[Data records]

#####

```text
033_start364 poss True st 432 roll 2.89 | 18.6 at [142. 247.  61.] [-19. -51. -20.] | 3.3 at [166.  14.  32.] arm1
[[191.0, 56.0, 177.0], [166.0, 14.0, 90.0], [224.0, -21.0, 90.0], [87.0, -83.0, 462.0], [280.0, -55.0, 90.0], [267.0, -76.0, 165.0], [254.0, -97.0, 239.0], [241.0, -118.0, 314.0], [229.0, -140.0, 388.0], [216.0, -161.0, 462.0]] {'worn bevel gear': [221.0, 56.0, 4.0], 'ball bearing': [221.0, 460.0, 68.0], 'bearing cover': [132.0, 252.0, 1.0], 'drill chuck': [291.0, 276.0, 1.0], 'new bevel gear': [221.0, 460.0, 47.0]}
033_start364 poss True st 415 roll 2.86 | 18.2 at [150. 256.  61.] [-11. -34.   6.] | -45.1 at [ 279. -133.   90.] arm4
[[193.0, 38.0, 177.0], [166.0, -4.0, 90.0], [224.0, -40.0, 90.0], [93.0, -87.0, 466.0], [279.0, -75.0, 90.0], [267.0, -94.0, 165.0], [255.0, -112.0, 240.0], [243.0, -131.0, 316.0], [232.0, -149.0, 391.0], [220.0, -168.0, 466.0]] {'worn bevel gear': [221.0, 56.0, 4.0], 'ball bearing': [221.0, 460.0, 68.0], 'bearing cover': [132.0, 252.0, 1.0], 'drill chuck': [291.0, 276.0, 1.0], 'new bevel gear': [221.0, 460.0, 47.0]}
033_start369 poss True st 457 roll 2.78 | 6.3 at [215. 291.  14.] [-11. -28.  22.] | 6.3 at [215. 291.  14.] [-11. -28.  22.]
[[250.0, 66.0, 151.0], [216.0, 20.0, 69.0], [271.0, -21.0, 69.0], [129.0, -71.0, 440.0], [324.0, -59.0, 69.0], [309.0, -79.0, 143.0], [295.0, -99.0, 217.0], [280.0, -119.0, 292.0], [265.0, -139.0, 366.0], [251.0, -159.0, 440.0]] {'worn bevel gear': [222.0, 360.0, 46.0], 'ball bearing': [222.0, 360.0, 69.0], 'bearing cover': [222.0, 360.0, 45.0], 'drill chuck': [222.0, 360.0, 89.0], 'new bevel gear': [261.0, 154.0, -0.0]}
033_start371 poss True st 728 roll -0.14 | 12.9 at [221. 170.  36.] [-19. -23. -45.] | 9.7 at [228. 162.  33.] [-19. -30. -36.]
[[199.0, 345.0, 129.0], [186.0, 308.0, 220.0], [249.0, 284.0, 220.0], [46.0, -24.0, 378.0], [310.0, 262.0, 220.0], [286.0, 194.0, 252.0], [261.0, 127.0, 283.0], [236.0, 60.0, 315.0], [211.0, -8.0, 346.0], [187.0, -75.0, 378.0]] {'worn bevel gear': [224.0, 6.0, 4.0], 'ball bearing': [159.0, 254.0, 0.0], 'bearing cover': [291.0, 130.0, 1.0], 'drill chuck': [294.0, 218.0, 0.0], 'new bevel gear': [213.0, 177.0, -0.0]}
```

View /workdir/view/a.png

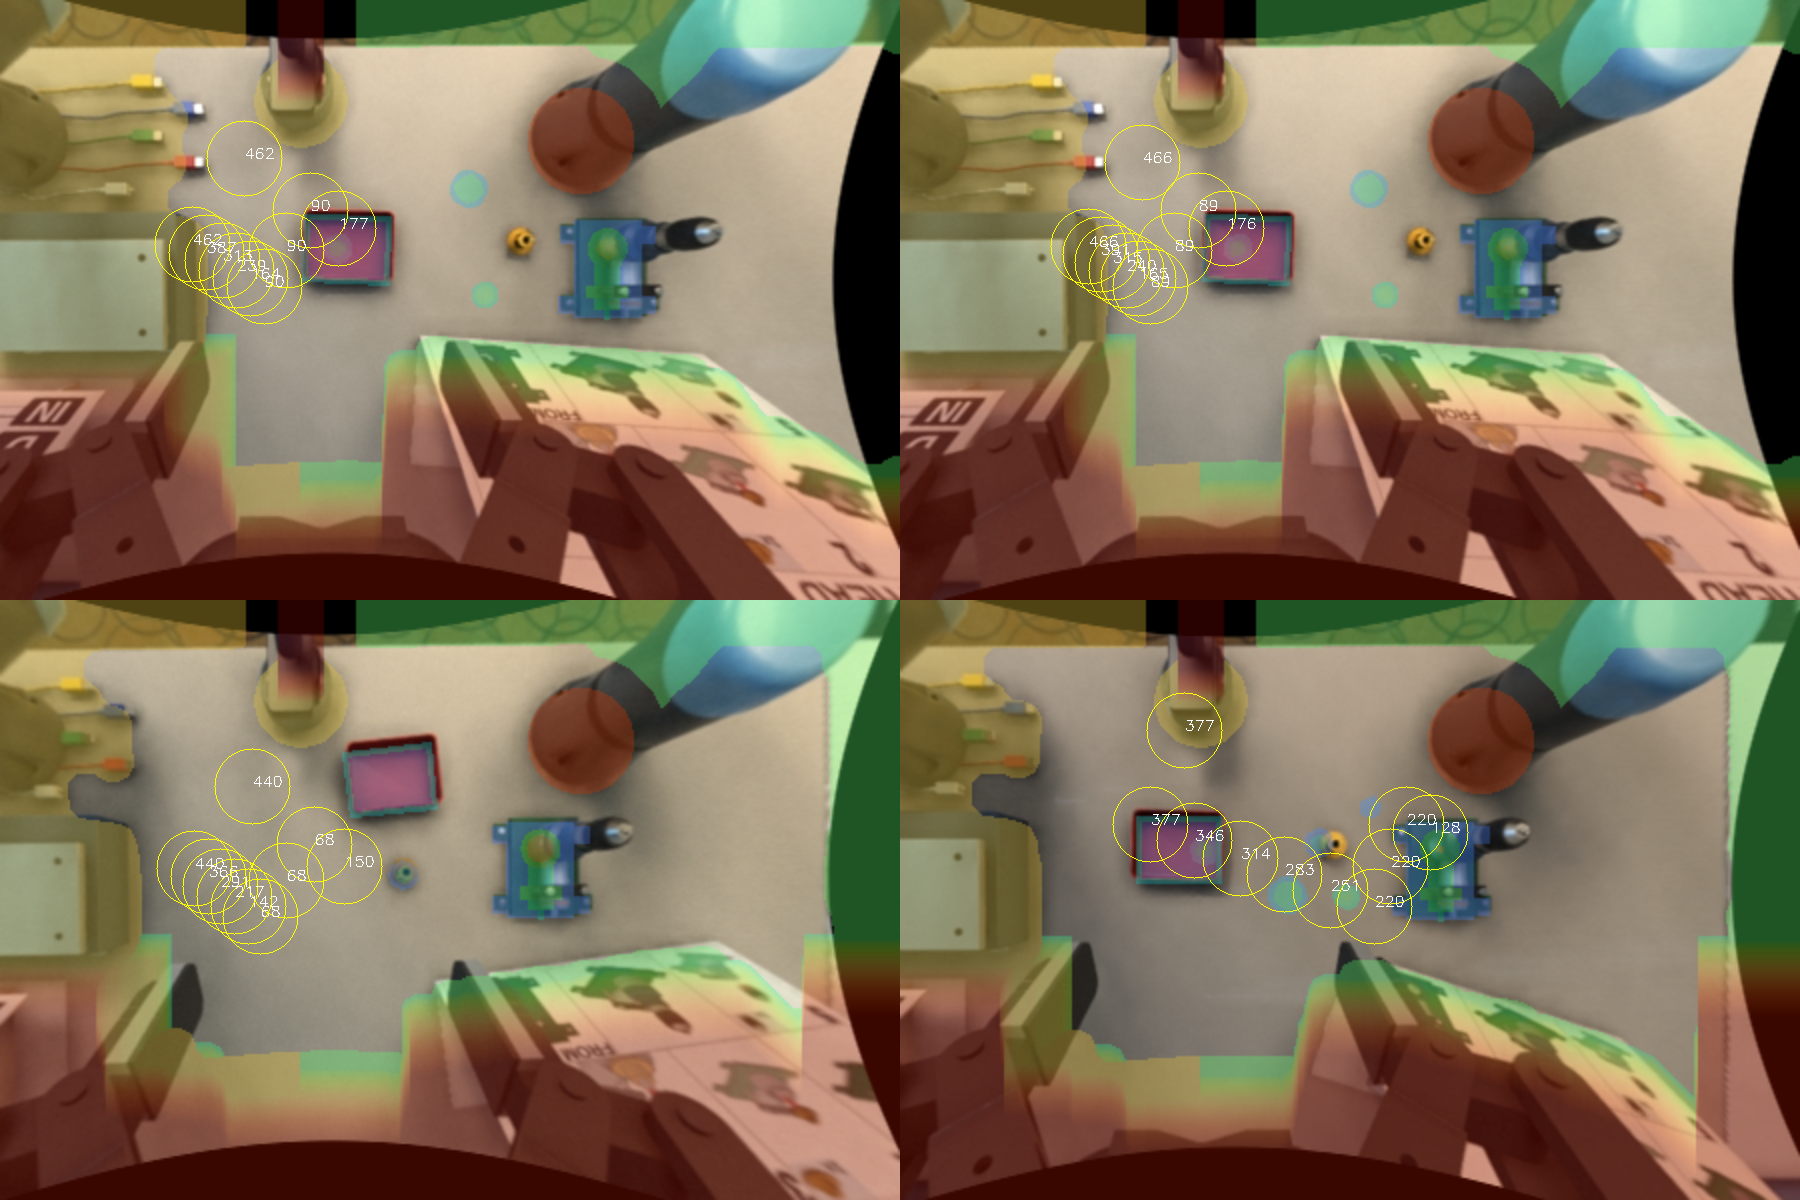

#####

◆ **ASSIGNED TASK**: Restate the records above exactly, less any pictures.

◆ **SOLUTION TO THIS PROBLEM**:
```text
033_start364 poss True st 432 roll 2.89 | 18.6 at [142. 247.  61.] [-19. -51. -20.] | 3.3 at [166.  14.  32.] arm1
[[191.0, 56.0, 177.0], [166.0, 14.0, 90.0], [224.0, -21.0, 90.0], [87.0, -83.0, 462.0], [280.0, -55.0, 90.0], [267.0, -76.0, 165.0], [254.0, -97.0, 239.0], [241.0, -118.0, 314.0], [229.0, -140.0, 388.0], [216.0, -161.0, 462.0]] {'worn bevel gear': [221.0, 56.0, 4.0], 'ball bearing': [221.0, 460.0, 68.0], 'bearing cover': [132.0, 252.0, 1.0], 'drill chuck': [291.0, 276.0, 1.0], 'new bevel gear': [221.0, 460.0, 47.0]}
033_start364 poss True st 415 roll 2.86 | 18.2 at [150. 256.  61.] [-11. -34.   6.] | -45.1 at [ 279. -133.   90.] arm4
[[193.0, 38.0, 177.0], [166.0, -4.0, 90.0], [224.0, -40.0, 90.0], [93.0, -87.0, 466.0], [279.0, -75.0, 90.0], [267.0, -94.0, 165.0], [255.0, -112.0, 240.0], [243.0, -131.0, 316.0], [232.0, -149.0, 391.0], [220.0, -168.0, 466.0]] {'worn bevel gear': [221.0, 56.0, 4.0], 'ball bearing': [221.0, 460.0, 68.0], 'bearing cover': [132.0, 252.0, 1.0], 'drill chuck': [291.0, 276.0, 1.0], 'new bevel gear': [221.0, 460.0, 47.0]}
033_start369 poss True st 457 roll 2.78 | 6.3 at [215. 291.  14.] [-11. -28.  22.] | 6.3 at [215. 291.  14.] [-11. -28.  22.]
[[250.0, 66.0, 151.0], [216.0, 20.0, 69.0], [271.0, -21.0, 69.0], [129.0, -71.0, 440.0], [324.0, -59.0, 69.0], [309.0, -79.0, 143.0], [295.0, -99.0, 217.0], [280.0, -119.0, 292.0], [265.0, -139.0, 366.0], [251.0, -159.0, 440.0]] {'worn bevel gear': [222.0, 360.0, 46.0], 'ball bearing': [222.0, 360.0, 69.0], 'bearing cover': [222.0, 360.0, 45.0], 'drill chuck': [222.0, 360.0, 89.0], 'new bevel gear': [261.0, 154.0, -0.0]}
033_start371 poss True st 728 roll -0.14 | 12.9 at [221. 170.  36.] [-19. -23. -45.] | 9.7 at [228. 162.  33.] [-19. -30. -36.]
[[199.0, 345.0, 129.0], [186.0, 308.0, 220.0], [249.0, 284.0, 220.0], [46.0, -24.0, 378.0], [310.0, 262.0, 220.0], [286.0, 194.0, 252.0], [261.0, 127.0, 283.0], [236.0, 60.0, 315.0], [211.0, -8.0, 346.0], [187.0, -75.0, 378.0]] {'worn bevel gear': [224.0, 6.0, 4.0], 'ball bearing': [159.0, 254.0, 0.0], 'bearing cover': [291.0, 130.0, 1.0], 'drill chuck': [294.0, 218.0, 0.0], 'new bevel gear': [213.0, 177.0, -0.0]}
```

View /workdir/view/a.png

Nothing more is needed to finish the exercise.